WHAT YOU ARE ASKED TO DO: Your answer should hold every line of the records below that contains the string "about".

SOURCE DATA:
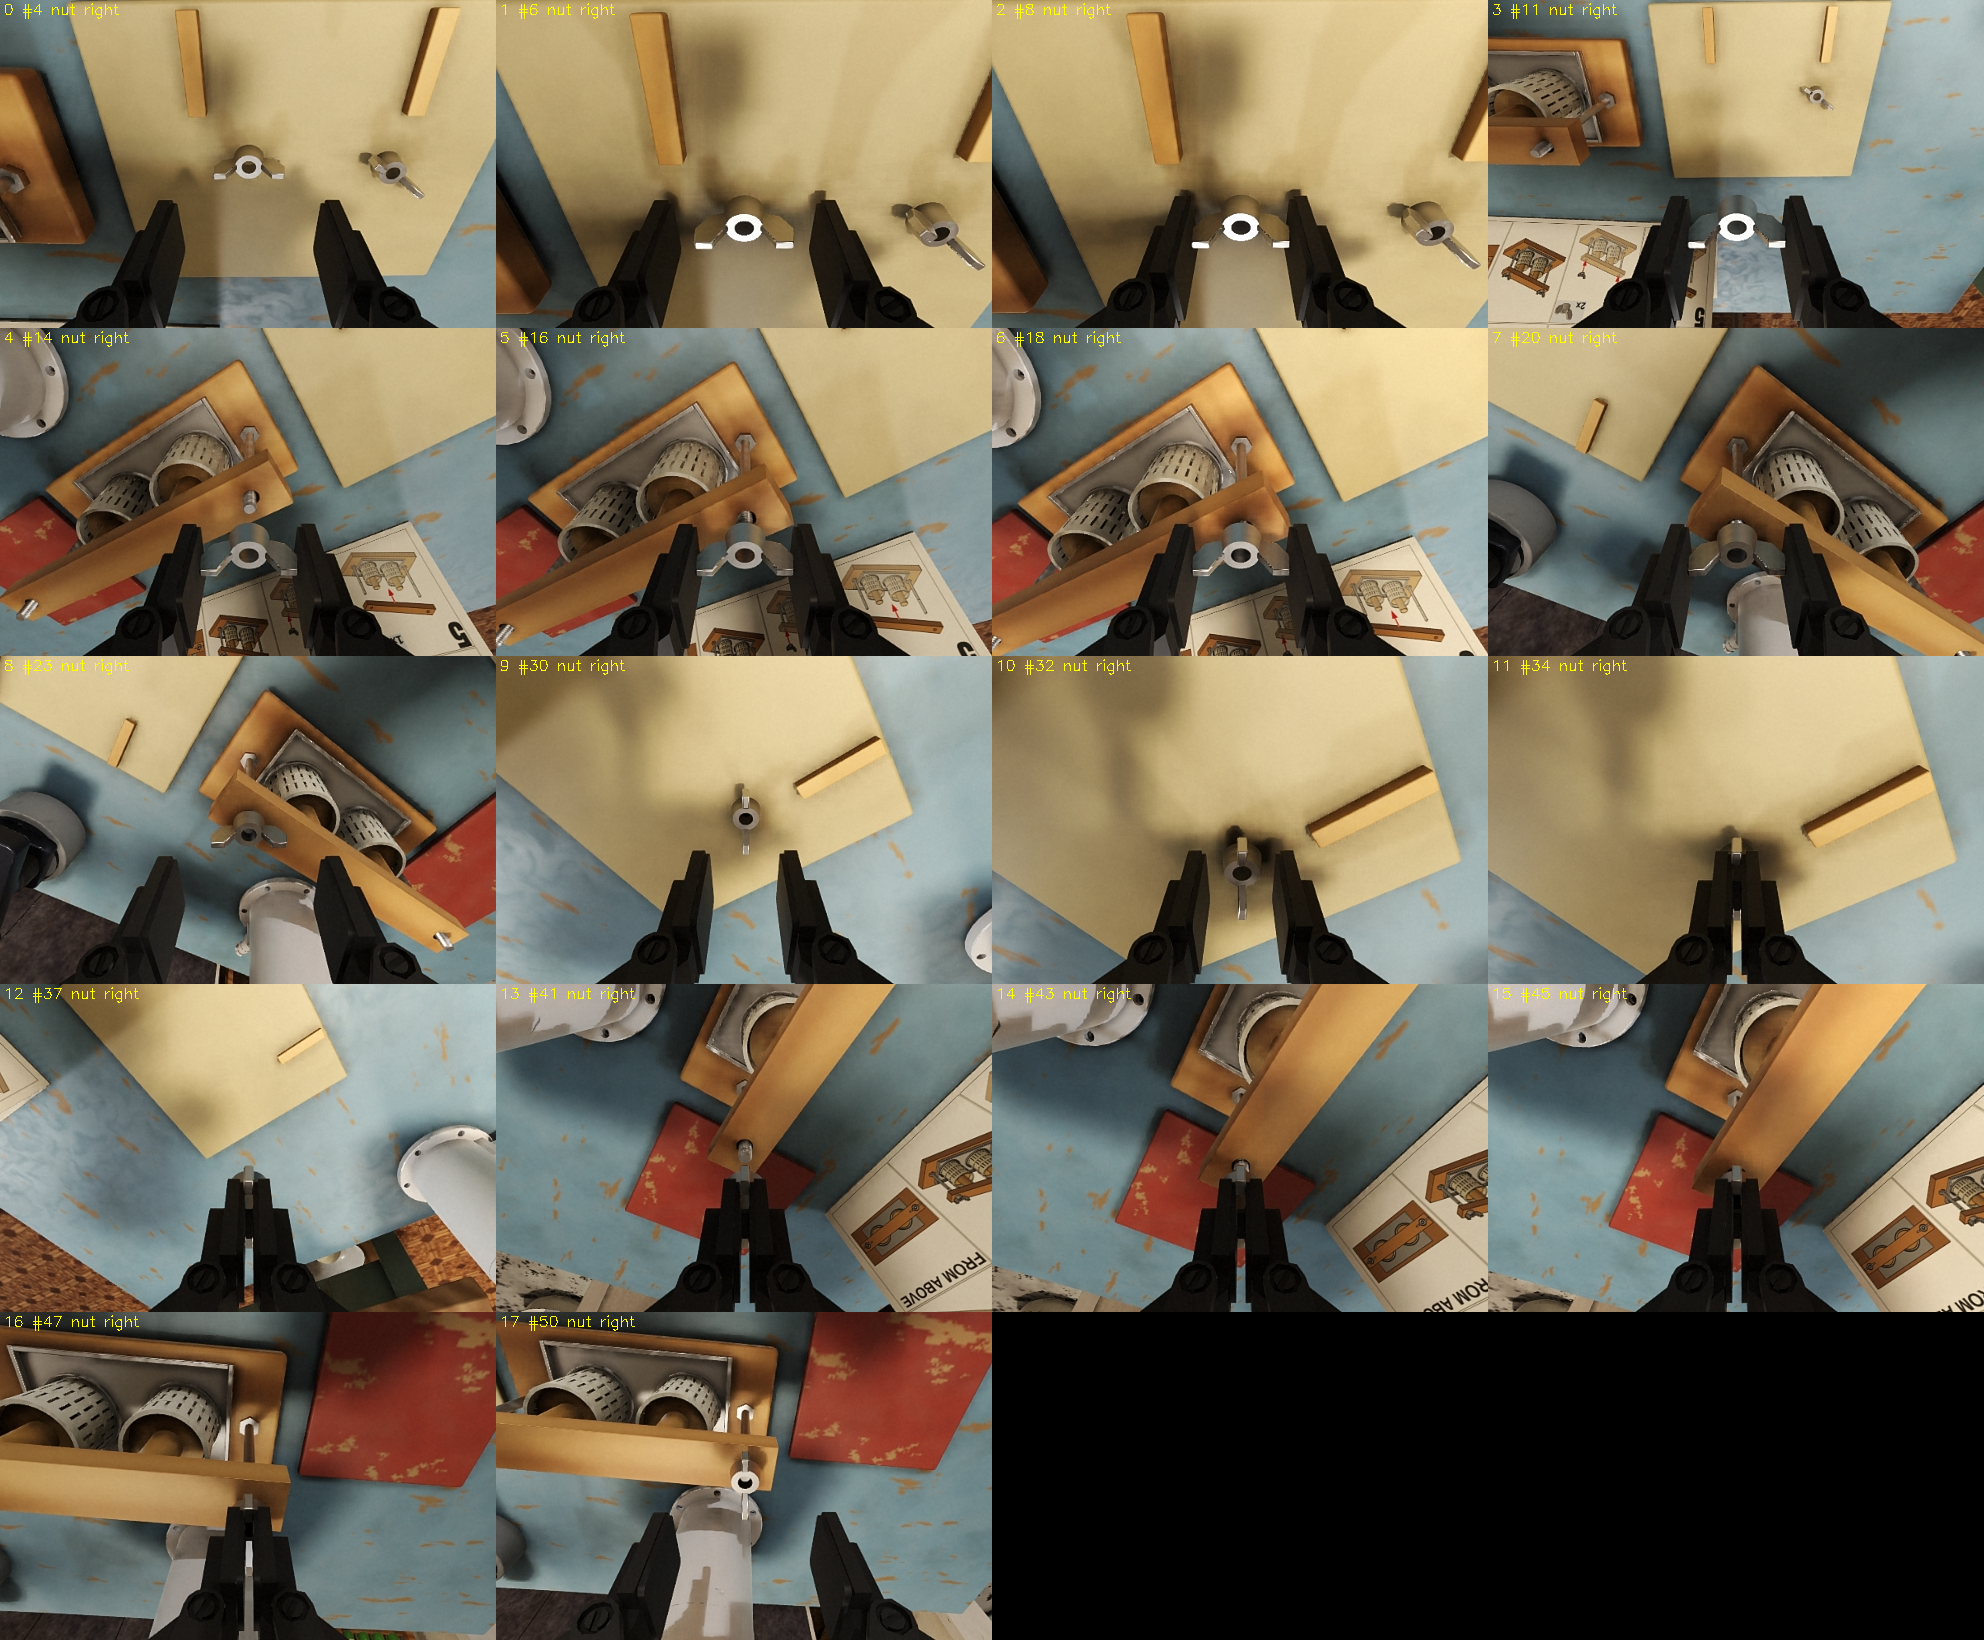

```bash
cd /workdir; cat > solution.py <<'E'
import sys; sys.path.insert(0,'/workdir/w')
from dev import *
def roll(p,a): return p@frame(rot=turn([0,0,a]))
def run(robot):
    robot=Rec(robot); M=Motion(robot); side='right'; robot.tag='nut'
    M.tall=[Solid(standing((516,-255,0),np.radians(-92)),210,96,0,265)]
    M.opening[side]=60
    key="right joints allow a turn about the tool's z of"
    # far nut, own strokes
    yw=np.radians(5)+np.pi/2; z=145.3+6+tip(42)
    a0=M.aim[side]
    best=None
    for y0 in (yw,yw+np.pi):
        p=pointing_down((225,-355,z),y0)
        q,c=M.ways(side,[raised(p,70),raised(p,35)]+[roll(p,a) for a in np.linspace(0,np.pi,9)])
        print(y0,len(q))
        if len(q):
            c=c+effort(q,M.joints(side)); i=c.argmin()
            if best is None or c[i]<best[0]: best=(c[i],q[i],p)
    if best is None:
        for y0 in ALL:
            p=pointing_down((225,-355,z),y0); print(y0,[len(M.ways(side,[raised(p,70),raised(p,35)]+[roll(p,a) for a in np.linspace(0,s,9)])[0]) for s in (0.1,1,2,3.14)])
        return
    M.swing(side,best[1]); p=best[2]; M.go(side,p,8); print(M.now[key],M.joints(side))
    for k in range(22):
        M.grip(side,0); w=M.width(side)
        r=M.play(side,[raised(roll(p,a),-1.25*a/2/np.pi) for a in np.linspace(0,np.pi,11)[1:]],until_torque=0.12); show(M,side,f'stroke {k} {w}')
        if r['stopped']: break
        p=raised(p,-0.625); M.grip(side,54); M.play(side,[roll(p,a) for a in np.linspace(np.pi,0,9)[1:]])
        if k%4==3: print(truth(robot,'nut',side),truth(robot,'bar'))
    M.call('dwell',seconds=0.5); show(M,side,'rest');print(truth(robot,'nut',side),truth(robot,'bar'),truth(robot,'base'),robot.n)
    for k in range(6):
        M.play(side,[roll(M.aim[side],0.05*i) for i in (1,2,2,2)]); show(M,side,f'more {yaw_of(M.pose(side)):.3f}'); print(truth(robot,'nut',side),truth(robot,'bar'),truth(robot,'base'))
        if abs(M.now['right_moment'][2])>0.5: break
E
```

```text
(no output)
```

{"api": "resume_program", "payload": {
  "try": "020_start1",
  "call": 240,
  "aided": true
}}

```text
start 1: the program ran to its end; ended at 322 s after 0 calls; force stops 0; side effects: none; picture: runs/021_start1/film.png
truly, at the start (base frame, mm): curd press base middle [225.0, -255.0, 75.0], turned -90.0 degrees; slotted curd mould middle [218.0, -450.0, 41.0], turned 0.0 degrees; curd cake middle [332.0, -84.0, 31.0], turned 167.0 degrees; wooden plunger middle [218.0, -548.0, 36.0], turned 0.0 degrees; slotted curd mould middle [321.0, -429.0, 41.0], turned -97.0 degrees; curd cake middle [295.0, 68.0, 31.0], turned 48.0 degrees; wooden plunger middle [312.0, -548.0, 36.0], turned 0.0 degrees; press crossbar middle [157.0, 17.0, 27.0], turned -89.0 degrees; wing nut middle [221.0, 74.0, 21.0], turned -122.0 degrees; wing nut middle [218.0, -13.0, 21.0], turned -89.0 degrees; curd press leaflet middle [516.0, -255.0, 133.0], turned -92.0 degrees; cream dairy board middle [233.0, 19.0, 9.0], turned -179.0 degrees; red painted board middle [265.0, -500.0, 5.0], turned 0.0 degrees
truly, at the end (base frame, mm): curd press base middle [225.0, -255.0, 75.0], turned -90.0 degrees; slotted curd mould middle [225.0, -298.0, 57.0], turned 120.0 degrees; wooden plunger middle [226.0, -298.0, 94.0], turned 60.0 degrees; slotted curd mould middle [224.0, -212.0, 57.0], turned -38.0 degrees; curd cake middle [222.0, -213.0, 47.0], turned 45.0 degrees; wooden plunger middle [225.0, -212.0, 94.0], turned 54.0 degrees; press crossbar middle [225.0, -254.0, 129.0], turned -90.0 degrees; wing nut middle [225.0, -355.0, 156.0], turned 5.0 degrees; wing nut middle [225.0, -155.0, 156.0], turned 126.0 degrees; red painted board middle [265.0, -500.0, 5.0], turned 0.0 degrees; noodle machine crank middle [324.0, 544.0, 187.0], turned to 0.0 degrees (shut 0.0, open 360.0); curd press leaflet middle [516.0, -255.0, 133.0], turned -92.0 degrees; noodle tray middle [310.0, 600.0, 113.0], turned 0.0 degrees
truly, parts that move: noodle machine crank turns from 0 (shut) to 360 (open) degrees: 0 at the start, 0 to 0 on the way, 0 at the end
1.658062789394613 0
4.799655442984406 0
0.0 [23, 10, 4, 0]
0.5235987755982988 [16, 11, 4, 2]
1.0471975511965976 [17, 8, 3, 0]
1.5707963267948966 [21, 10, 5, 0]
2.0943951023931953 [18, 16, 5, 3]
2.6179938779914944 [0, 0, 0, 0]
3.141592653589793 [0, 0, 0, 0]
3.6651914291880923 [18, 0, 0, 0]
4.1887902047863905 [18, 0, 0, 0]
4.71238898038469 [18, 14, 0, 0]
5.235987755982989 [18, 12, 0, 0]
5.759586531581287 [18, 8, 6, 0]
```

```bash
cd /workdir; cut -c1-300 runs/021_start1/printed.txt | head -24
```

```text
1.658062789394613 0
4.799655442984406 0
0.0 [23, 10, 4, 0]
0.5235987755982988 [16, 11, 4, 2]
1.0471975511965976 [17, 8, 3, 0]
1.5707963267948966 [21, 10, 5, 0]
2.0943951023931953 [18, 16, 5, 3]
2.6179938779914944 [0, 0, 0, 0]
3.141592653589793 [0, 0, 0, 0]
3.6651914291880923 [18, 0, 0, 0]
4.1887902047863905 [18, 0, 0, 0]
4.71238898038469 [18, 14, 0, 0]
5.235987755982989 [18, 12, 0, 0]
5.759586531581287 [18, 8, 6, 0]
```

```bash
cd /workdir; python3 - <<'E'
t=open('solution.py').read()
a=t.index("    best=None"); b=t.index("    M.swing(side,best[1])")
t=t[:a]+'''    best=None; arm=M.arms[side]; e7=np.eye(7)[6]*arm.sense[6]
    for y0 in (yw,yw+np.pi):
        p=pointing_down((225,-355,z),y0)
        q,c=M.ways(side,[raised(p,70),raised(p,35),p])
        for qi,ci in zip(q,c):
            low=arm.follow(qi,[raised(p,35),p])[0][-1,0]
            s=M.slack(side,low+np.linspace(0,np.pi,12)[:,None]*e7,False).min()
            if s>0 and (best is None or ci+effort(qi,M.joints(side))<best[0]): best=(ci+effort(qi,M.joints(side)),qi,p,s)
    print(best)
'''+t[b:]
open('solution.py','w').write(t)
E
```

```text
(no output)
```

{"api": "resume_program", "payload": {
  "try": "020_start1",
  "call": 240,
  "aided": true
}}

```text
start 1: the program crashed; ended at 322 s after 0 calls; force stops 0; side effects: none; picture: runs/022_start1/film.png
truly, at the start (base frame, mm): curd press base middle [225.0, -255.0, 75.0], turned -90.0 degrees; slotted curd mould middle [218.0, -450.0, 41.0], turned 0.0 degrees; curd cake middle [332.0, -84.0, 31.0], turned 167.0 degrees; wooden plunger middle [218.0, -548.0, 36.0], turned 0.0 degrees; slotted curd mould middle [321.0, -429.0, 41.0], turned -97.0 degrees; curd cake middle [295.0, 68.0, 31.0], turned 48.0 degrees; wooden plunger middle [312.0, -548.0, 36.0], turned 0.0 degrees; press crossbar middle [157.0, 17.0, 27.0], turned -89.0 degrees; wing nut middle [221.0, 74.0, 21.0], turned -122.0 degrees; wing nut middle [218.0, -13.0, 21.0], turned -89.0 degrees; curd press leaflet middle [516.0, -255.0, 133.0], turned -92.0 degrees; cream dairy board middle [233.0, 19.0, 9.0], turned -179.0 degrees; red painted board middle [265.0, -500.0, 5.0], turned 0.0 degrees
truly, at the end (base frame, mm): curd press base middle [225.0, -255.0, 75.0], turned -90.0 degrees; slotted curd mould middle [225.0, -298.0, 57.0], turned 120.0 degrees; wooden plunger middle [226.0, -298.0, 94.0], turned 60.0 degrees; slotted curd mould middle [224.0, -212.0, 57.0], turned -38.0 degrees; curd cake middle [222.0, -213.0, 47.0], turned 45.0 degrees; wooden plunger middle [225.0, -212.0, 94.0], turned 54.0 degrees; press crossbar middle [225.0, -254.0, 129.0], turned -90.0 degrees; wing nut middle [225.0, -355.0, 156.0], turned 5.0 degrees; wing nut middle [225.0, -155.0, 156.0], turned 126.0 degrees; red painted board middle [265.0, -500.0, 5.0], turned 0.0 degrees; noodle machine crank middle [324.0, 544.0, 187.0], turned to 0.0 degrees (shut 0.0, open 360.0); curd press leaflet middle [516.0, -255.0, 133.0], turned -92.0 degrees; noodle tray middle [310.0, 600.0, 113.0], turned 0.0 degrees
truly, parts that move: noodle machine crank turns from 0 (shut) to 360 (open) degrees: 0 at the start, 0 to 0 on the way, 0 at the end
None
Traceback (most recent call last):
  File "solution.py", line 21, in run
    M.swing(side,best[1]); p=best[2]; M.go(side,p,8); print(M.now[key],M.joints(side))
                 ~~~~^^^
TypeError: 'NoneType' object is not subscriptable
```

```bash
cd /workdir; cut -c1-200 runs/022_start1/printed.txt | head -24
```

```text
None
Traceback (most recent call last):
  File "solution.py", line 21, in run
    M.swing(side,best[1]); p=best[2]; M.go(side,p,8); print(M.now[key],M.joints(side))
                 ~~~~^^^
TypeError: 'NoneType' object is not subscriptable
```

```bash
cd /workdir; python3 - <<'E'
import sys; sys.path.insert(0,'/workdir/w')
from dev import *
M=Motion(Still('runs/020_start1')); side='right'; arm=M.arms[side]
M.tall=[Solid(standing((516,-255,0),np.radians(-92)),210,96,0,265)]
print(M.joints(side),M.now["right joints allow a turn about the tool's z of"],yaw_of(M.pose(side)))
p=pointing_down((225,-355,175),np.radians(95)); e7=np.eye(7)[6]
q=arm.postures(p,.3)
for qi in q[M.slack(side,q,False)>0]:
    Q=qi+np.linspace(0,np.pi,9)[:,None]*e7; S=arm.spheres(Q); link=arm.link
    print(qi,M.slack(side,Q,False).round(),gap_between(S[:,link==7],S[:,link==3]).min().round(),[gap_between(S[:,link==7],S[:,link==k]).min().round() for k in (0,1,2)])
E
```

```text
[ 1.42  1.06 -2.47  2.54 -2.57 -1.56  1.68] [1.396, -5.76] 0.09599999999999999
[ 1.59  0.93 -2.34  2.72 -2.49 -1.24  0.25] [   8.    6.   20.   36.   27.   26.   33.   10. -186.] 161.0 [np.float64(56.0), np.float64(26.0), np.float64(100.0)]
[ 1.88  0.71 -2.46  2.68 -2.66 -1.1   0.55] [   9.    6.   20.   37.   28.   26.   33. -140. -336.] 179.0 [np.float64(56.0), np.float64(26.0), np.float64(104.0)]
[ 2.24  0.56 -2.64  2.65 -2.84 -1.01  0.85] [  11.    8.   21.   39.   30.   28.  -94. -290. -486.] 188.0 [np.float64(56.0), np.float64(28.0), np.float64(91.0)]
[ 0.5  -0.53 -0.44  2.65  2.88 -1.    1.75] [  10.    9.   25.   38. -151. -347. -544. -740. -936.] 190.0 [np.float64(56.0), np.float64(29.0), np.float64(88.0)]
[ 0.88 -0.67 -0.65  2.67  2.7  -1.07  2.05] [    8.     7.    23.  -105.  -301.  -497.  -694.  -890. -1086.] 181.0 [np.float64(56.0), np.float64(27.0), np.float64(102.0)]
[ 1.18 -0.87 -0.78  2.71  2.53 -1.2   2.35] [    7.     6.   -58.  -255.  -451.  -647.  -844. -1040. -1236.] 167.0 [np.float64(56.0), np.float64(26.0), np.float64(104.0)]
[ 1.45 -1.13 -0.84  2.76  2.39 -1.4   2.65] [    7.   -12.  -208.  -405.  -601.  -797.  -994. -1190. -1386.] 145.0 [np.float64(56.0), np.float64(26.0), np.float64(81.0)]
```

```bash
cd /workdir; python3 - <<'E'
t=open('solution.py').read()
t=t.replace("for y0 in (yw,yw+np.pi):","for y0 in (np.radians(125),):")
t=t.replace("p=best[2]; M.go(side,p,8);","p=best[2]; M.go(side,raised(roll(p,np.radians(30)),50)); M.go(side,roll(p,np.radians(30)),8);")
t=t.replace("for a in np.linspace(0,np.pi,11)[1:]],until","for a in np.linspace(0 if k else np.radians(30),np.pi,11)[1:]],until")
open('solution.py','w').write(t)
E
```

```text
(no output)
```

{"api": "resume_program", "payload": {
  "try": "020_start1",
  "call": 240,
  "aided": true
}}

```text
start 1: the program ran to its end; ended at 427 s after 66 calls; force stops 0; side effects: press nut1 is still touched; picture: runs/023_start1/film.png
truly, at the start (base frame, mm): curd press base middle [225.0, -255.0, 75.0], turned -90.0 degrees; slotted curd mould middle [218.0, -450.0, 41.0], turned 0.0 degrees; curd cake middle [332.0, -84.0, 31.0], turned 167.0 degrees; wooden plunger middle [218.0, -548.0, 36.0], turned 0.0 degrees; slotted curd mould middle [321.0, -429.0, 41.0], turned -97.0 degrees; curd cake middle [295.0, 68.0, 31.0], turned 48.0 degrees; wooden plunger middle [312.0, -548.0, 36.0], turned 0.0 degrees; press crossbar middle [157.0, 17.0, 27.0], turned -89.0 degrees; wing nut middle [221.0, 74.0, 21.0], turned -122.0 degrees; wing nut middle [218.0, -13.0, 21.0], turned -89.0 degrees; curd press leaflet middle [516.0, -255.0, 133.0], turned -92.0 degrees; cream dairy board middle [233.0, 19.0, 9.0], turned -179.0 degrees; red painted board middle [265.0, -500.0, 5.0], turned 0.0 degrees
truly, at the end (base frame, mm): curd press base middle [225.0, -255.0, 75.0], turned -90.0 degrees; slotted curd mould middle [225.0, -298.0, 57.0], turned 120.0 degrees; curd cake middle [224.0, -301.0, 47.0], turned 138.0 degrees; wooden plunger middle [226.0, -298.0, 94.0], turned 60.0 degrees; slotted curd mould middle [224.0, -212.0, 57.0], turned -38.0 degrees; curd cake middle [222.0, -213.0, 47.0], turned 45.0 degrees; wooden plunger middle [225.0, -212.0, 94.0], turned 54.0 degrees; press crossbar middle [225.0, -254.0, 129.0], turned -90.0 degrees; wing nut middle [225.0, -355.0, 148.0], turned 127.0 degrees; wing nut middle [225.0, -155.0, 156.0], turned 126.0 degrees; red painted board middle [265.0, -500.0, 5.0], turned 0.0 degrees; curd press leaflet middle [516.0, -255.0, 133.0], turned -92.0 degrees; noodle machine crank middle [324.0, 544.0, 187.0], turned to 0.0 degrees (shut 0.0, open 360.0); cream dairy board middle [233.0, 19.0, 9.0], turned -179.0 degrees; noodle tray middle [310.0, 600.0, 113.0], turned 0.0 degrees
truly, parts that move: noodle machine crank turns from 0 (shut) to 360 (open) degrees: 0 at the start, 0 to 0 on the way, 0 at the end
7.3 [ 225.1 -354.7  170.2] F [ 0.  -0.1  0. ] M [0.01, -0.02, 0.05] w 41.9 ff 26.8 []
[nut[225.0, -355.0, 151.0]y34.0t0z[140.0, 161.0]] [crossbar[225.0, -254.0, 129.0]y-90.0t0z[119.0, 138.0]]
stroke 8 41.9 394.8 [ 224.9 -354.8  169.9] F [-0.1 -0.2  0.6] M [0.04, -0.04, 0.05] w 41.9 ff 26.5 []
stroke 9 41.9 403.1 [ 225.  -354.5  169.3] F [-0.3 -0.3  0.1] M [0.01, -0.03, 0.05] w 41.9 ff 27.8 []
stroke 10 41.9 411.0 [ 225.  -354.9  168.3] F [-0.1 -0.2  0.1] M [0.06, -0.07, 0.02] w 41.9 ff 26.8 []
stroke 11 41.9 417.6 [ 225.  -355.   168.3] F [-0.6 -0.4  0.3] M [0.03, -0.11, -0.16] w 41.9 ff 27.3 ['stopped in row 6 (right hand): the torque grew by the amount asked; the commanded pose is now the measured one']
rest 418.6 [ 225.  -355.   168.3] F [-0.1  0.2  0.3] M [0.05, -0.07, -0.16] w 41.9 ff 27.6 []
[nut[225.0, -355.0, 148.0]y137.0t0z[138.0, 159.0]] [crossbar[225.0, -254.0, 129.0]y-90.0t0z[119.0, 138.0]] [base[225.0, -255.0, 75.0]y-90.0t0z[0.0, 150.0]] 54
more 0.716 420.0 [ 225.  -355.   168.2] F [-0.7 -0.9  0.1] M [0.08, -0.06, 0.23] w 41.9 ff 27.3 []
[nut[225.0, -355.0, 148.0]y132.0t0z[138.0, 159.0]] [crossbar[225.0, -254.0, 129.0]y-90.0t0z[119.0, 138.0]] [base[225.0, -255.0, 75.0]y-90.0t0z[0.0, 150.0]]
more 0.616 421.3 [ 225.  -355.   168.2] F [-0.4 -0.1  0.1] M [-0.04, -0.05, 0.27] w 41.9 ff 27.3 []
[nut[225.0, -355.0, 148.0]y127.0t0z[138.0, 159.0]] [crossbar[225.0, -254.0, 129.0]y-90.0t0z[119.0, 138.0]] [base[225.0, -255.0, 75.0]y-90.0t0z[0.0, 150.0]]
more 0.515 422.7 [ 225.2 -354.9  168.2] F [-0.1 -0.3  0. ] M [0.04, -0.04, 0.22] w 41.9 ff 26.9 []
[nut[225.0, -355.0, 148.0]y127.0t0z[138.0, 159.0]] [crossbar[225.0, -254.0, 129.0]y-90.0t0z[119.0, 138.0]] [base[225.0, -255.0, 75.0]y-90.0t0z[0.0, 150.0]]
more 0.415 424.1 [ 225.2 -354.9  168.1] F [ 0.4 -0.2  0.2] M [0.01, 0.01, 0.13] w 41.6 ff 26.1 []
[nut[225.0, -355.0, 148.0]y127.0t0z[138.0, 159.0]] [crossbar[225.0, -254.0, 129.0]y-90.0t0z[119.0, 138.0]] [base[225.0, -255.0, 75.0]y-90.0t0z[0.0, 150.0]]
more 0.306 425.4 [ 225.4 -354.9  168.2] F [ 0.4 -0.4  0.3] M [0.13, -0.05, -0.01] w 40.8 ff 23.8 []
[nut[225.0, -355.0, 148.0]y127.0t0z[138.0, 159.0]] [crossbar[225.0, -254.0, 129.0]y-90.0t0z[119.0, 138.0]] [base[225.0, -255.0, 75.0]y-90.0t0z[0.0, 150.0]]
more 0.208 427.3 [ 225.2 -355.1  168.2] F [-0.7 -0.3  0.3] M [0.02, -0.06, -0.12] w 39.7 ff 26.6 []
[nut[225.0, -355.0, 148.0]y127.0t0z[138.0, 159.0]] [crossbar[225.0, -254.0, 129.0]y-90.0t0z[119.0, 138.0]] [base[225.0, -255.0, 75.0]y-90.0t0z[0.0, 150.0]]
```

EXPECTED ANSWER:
    key="right joints allow a turn about the tool's z of"
print(M.joints(side),M.now["right joints allow a turn about the tool's z of"],yaw_of(M.pose(side)))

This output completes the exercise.